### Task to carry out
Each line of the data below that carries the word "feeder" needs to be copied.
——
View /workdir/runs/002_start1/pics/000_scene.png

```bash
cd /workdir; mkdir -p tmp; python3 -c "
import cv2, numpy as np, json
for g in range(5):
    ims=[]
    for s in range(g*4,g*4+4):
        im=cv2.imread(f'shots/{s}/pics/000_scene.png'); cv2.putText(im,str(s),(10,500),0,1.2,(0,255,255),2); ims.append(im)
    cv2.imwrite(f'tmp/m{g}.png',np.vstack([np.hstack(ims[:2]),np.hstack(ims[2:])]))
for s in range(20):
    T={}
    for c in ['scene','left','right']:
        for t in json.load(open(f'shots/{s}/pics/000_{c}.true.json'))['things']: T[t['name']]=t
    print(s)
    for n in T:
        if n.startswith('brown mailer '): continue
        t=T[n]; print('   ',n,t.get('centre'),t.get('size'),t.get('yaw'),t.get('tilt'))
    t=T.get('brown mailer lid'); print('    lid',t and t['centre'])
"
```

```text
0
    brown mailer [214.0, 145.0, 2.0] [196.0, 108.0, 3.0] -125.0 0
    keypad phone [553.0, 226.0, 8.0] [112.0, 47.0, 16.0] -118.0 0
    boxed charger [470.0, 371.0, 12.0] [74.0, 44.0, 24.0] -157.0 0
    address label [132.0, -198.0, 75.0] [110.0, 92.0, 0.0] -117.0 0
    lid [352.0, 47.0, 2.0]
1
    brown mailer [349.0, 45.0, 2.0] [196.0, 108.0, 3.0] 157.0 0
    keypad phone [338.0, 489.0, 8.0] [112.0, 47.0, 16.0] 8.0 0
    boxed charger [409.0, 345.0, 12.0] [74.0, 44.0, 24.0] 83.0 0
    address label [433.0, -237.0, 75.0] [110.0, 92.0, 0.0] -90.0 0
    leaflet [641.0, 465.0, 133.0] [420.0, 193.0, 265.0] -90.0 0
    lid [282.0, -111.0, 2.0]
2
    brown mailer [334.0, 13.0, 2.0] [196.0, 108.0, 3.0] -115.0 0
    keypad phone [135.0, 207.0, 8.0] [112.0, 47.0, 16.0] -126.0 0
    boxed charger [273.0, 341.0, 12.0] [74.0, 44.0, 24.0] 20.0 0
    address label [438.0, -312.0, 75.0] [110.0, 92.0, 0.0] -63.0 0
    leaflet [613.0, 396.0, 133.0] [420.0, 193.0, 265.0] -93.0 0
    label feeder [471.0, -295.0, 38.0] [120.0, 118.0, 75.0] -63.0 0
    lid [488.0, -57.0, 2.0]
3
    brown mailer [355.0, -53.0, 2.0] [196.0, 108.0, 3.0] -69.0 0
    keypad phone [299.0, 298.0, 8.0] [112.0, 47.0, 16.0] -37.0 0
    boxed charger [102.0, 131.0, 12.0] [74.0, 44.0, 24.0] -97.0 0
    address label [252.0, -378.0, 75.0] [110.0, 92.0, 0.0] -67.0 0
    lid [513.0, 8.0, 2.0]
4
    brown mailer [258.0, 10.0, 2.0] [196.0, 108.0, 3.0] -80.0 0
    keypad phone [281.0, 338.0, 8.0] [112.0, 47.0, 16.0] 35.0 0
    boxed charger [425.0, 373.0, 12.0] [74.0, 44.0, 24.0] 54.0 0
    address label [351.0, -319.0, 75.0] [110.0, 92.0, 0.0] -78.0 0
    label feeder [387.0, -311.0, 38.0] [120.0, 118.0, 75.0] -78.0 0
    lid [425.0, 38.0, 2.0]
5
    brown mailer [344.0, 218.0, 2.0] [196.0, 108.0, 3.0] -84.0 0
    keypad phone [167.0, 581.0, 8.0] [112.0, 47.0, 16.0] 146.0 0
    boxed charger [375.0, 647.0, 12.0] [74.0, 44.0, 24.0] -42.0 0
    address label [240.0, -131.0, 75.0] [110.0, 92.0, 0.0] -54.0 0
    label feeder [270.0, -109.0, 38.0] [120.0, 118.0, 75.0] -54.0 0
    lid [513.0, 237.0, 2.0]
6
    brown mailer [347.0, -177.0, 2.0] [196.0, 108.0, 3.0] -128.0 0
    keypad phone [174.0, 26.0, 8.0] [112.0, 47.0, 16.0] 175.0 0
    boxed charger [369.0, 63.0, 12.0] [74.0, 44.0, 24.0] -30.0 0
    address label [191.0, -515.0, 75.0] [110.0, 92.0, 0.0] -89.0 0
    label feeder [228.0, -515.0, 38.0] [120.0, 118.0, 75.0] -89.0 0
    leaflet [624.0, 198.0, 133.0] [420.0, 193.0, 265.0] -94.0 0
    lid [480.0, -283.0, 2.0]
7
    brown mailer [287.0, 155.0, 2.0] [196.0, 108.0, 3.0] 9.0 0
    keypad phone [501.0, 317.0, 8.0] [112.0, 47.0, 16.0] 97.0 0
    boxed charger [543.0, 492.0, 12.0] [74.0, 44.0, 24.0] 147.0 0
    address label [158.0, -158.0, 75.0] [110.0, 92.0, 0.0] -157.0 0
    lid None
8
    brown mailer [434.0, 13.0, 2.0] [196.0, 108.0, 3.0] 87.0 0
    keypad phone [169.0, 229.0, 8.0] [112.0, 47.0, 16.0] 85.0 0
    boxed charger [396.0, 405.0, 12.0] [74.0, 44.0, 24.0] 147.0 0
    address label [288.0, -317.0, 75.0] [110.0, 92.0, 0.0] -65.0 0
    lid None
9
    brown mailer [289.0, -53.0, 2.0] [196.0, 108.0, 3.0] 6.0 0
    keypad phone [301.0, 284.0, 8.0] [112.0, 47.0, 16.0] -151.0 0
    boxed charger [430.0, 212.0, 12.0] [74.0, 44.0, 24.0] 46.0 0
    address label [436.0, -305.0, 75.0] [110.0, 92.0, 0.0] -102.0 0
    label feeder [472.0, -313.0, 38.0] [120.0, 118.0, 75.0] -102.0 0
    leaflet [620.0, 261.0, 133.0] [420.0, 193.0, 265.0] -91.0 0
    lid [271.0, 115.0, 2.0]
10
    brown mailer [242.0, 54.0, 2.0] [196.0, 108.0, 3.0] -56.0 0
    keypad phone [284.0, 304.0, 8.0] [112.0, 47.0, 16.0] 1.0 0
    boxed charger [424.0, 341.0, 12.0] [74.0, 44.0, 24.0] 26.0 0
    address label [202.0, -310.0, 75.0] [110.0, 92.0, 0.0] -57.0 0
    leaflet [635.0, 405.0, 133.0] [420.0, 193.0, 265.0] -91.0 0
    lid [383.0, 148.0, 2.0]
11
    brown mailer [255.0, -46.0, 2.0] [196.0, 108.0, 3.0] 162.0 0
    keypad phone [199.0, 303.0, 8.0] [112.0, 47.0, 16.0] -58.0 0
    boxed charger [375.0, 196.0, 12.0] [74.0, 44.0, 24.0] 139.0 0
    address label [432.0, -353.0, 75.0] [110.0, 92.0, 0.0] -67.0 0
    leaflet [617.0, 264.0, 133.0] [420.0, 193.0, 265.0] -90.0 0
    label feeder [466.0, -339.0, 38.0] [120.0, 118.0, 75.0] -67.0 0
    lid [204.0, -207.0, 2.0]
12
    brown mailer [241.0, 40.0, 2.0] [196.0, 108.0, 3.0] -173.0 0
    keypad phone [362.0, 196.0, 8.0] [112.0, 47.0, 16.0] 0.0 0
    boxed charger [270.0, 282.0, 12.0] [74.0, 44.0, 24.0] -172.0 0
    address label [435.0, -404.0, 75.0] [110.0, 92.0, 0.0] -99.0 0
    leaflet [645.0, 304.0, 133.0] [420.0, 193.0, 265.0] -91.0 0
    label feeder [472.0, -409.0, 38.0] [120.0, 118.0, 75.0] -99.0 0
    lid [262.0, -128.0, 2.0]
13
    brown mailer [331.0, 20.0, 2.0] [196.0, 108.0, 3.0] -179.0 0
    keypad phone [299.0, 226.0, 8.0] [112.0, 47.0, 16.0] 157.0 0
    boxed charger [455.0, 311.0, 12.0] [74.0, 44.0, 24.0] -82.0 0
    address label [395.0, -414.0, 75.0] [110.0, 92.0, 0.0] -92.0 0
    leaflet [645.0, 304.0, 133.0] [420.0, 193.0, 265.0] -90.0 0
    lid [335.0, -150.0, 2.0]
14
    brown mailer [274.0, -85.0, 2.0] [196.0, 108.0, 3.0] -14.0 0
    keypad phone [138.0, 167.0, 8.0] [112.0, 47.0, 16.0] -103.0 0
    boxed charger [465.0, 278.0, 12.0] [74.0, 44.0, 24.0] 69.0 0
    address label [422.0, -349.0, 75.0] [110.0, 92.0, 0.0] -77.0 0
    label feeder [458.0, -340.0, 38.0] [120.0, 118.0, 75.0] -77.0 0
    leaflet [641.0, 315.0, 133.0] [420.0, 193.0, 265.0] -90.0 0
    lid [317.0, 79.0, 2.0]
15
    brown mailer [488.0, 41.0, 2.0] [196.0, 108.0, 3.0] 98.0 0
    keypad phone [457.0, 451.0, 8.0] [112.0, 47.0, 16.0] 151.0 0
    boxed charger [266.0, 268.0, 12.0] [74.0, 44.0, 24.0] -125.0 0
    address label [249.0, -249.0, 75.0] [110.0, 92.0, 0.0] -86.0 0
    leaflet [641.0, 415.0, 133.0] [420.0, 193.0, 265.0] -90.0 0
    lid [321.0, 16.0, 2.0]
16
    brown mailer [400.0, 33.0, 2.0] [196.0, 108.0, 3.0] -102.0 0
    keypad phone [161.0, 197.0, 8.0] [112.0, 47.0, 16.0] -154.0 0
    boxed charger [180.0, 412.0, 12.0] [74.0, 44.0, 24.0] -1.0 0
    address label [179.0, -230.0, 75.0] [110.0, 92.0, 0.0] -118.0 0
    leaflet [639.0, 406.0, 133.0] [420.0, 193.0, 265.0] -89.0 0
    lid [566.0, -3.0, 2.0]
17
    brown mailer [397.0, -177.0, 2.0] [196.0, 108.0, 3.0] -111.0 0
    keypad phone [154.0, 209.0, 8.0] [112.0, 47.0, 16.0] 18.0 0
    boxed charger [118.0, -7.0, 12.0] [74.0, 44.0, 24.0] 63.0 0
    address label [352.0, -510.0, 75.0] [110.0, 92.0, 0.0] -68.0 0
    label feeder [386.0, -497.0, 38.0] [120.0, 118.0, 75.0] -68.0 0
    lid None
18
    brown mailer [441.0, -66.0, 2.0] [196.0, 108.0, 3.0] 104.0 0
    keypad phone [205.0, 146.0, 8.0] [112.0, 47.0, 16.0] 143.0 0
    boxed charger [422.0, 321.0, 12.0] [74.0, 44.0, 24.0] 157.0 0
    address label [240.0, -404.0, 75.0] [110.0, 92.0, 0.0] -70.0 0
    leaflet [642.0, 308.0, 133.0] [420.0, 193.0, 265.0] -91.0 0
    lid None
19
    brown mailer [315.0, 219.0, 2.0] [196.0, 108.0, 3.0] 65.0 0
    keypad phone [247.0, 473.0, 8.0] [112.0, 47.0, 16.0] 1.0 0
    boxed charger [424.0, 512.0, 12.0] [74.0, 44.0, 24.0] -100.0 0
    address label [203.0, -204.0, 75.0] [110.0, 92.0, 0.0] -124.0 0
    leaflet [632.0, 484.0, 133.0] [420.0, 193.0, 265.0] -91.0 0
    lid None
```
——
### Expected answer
    label feeder [471.0, -295.0, 38.0] [120.0, 118.0, 75.0] -63.0 0
    label feeder [387.0, -311.0, 38.0] [120.0, 118.0, 75.0] -78.0 0
    label feeder [270.0, -109.0, 38.0] [120.0, 118.0, 75.0] -54.0 0
    label feeder [228.0, -515.0, 38.0] [120.0, 118.0, 75.0] -89.0 0
    label feeder [472.0, -313.0, 38.0] [120.0, 118.0, 75.0] -102.0 0
    label feeder [466.0, -339.0, 38.0] [120.0, 118.0, 75.0] -67.0 0
    label feeder [472.0, -409.0, 38.0] [120.0, 118.0, 75.0] -99.0 0
    label feeder [458.0, -340.0, 38.0] [120.0, 118.0, 75.0] -77.0 0
    label feeder [386.0, -497.0, 38.0] [120.0, 118.0, 75.0] -68.0 0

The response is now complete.